Pierre, la semaine n’est pas l’oeuvre d’un auteur anonyme, mais est assumée par toute sa rédaction.

En ce qui concerne les supposées arrières-pensées des Euros, je tiens à te rassurer : il n’y en a aucune. En tout cas, certainement pas celle de supposer que tel ou tel n’a pas l’étoffe d’un chef d’Etat.

Comme l’ont révélé les commentaires, la pratique instituée est de nommer à la tête du Conseil européen une personnalité étant (ou ayant été)à la tête d’un gouvernement ou d’un Etat. Malgré tout, il s’agit d’une pratique relativement jeune, étant donné que le poste vient d’être créé.

A + Antoine_

Antoine
27 juillet 2010
16:48
Pan sur le bec !

PC, Voici un commentaire dont la recherche de compromis ne peut qu’honorer son auteur. Mais je ne suis pas sûr que cela sera suffisant pour clore les prises de bec (je me permets de filer la métaphore).

En effet, je conviens que la brève était peut être formulée de manière maladroite, mais je reste toutefois pantois quant au contenu même de l’article. Car ce n’est pas tant la maladresse / l’imprécision que je critique mais le fond même. On croirait lire que la nomination du président du Conseil se fait comme celle d’un pape. Un genre de sous-entendu « Ce n’est pas écrit stricto sensu dans le traité, mais en fait ils se réunissent et jurent de ne pas quitter la salle du conseil avant d’avoir élu un président parmi eux. Un malheureux chef d’unité est désigné pour leur apporter café et pain sec lorsqu’ils en ont besoin. L’élection se fait par phases successives jusqu’au consensus ou et à ce que la fumée blanche sorte de la petite cheminée de Justus Lipsius. Alors la foule rassemblée rond point Schuman peut s’en aller rassurée à la maison... »

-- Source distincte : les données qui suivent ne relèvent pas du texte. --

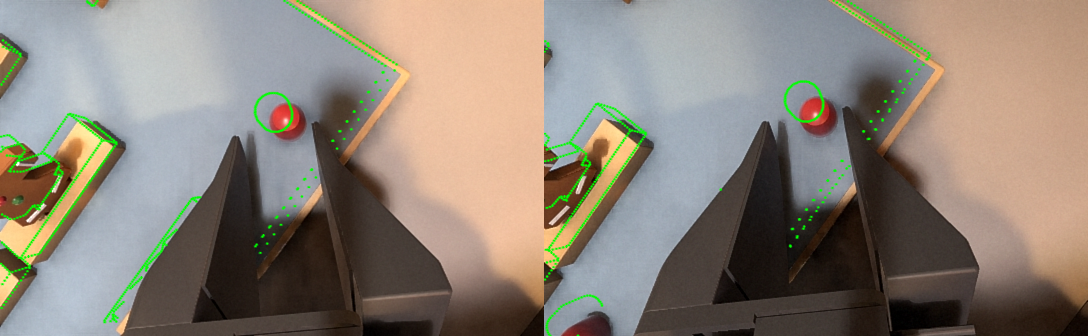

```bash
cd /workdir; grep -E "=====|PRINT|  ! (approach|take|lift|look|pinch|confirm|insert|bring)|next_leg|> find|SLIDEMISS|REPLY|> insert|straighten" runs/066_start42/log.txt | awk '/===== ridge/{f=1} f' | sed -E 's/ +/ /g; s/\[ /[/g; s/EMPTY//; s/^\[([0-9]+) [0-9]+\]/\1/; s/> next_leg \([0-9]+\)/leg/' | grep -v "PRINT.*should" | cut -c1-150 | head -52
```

Pour le coup je doute assez que le critère « chef d’Etat actuellement en poste » soit dans une condition sine qua non pour entrer en fonction. Mais si tel était le cas, je peux déjà dire que jamais on n’aura de président du Conseil français, allemand ou britannique car qui serait assez suicidaire politiquement pour abandonner une telle fonction au profit du poste ô combien prestigieux de plante verte de Justus Lipsius ? Je doute également qu’on en arrive à un point où les dits chefs d’Etat jouent un coup de billard en 10 bandes pensant se faire élire au niveau national uniquement pour un jour devenir calife à la place du calife.

Quoi qu’il en soit, le traité ne précise rien de tel et comme cela a été remarqué, la pratique dans le domaine est plutôt courte, donc je ne pense pas qu’il faille en tirer des généralités qui seraient, forcément, hasardeuses.

Voilà donc pour la pertinence de la remarque. Sur les conclusions à tirer de l’article, i.e. DSK ne va pas pouvoir se faire « bombarder » pdt du Conseil en claquant des doigts, je suis par contre assez d’accord. Les négociations entre Etats membres ont leurs raisons que la raison ne connaît pas et il est bien probable qu’un consensus puisse se créer autour de DSK, mais surtout qu’on lui préfère un collègue à la personnalité aussi forte et prononcée que Van Rompuy actuellement en poste :-) Car si le mandat est plutôt restreint, je doute que les Etats membres voient avec bonheur la possibilité qu’une personnalité s’affirme tellement qu’elle étofferait les tâches de ce poste et créerait de facto un « précédent institutionnel » qui reviendrait à avoir un réel président du Conseil... Telle est la question. DSK n’est-il pas trop « dangereux » à ce poste ?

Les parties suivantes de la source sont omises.